La vita è complessa. Ci pone degli ostacoli che possono sembrare
insormontabili. A volte la nostra stessa vita, quella che abbiamo voluto e
desiderato tanto, quella per cui abbiamo lavorato, può sembrarci una prigione. O
forse siamo noi a rendere la nostra vita una prigione. A volte facciamo scelte
sbagliate oppure commettiamo azioni di cui ci rendiamo conto solo dopo del loro
peso. E se ci trovassimo di fronte un bivio e non sapessimo che direzione
prendere? Se avessimo di fronte la scelta della vita che potremmo avere e la
scelta di continuare la vita che si sta conducendo fino a quel momento, che
cosa sceglieremmo? A volte le decisioni più ovvie sono quelle più difficili da
prendere.
Questo è il tema del film di oggi “The good girl” del 2002 di Miguel
Arteta. Un film drammatico, intenso, in cui non ci si può non
immedesimare in alcune parti. Questa insolita commedia a sfondo drammatico, è
interpretata da una Jennifer Aniston
insolita, innovativa nel ruolo di Justine.

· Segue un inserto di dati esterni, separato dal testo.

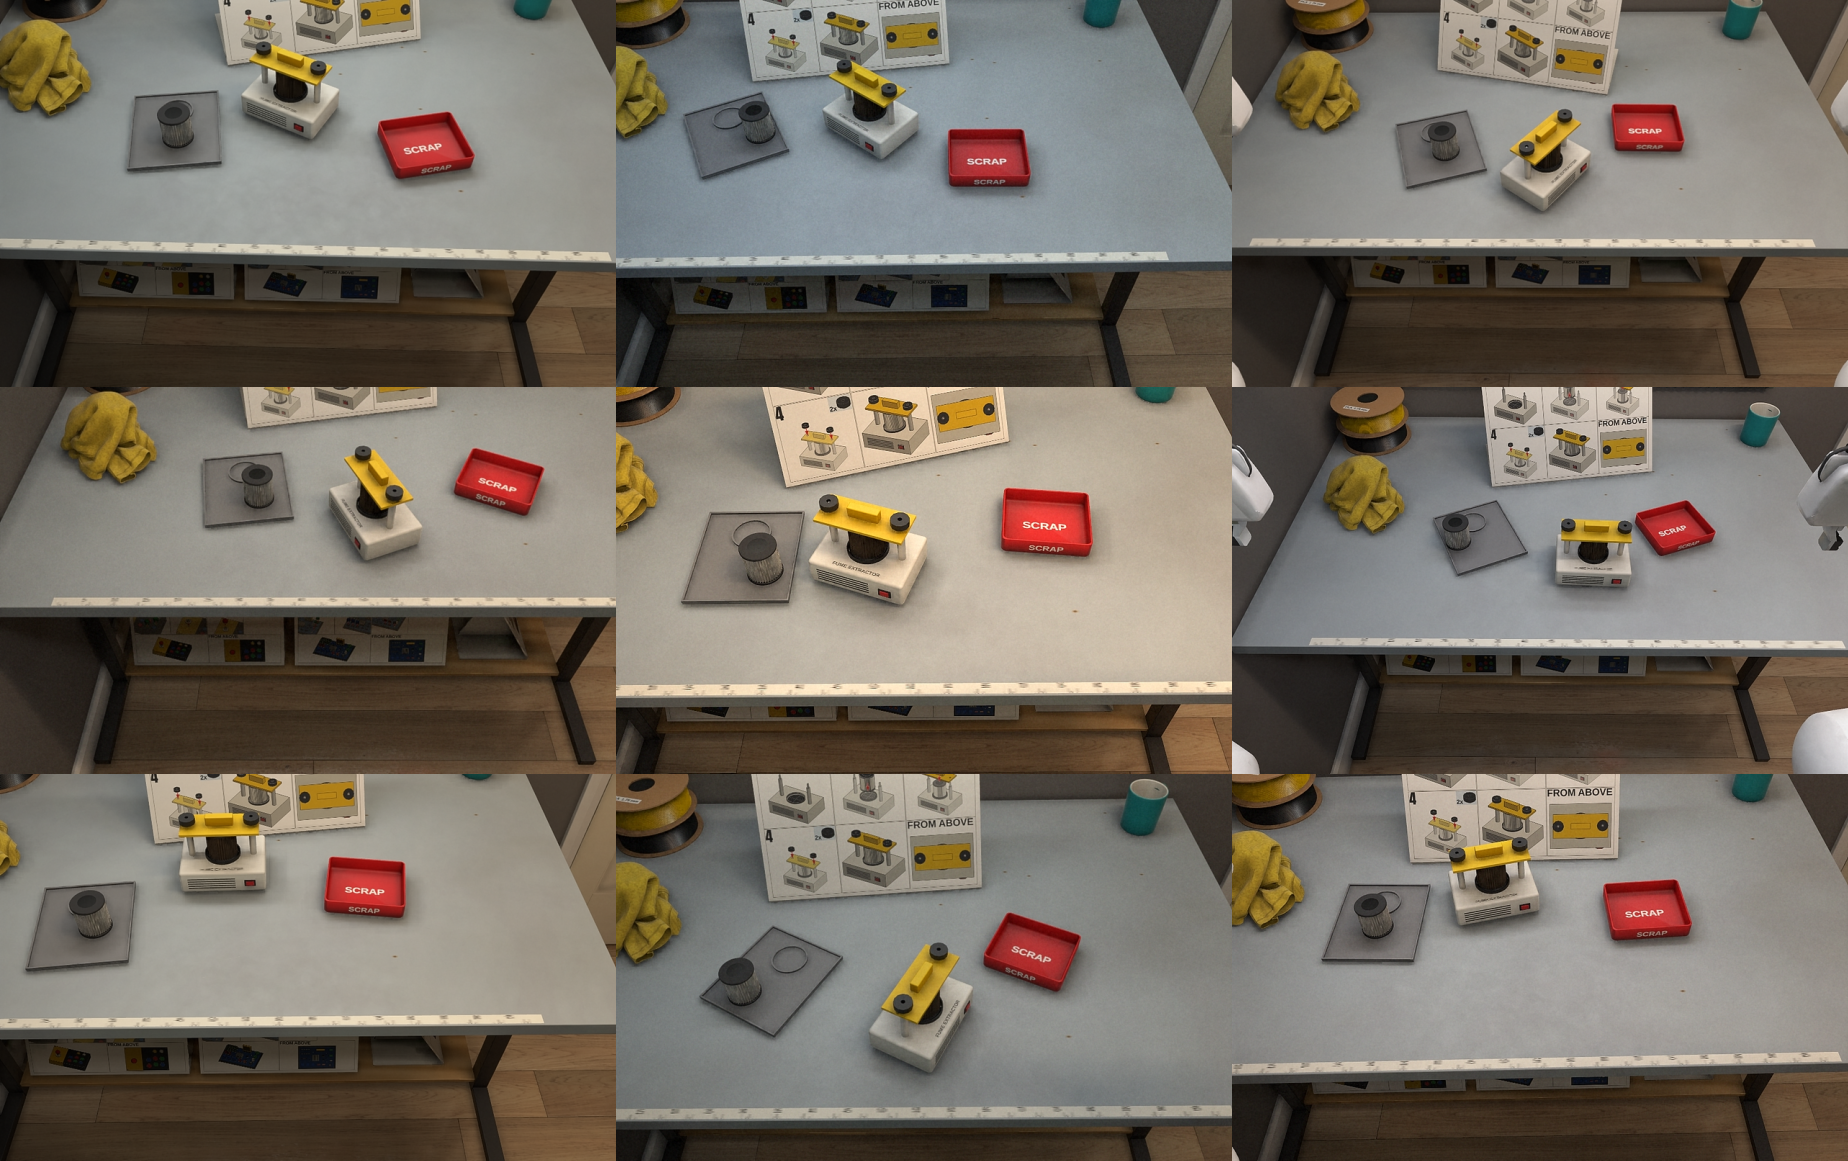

Chi è Justine? E’, donna trentenne
che ha già alle spalle un matrimonio difficile per la mancanza di dialogo con
il marito Phil, un desiderio di
maternità che non riesce a realizzare, ponendola così davanti ad una crisi
esistenziale. E proprio in questa crisi smette di essere “la brava ragazza” che tutti le riconoscono. Rompe i suoi schemi,
rompe la sua routine ma per cosa? Per l’ebbrezza della libertà di vivere alla
giornata o per liberarsi dei problemi che sono per lei insormontabili? Non posso darvi la risposta perché svelerei tutto il film. Ma posso dire
questo: a volte, ciò che reputiamo noioso, stantio, troppo ordinario non è poi
così sbagliato. A volte la vita che vorremmo non coincide con quella che
viviamo, perché abbiamo in testa davvero un film. Arriva la realtà che muta
questo aspetto e allora vediamo tutto da un’altra prospettiva. Più traumatico è
accettare questa nuova prospettiva, possiamo accettarla inizialmente ma viverla
e, quindi accettarla in pieno, è più complesso. Non è semplice vivere l’ordinario.
Come non è semplice vivere perennemente nella fantasia. Holden, il personaggio cooprotagonista interpretato da un bravo Jake Gyllenhaal, non accetta la realtà. E’
un bambino nel corpo di un adulto, che vede Justine
come donna della sua vita ma anche la donna che può curarlo, accudirlo,
capirlo. Ha creato un mondo fantastico a tal punto da rifiutarsi di vivere
nella realtà, e chi non accetta questo suo mondo lo reputa un nemico, un
qualcuno cui trasmettere la propria rabbia e frustrazione.
La trama: Justine (Jennifer Aniston) è una
donna trentenne, sposata con Phil (John C. Reilly) e lavora
in un grande magazzino. La donna è in un momento particolare, comincia a non
sopportare la sua routine. Gran parte della responsabilità la dà a Phil, che
reputa colpevole di non riuscire a metterla incinta perché passa il tempo con l’amico
Bubba
(Tim
Blake) a bere birra e a fumare spinelli. Tutto diventa inaspettato con
l’arrivo di Thomas Worther detto Holden (Jake Gyllenhaal), come l’eroe
del suo libro preferito che si porta sempre dietro. Holden ha un debole per
Justine che non esita a mostrare. Justine va in crisi quando Holden si dichiara
a lei e la sua amica e collega muore improvvisamente per aver mangiato delle
more. Justine comincerà a rompere gli schemi, a non essere più “la brava ragazza” che tutti reputano che
lei sia. Ma ciò fin dove la porterà? E’ davvero ciò che vuole?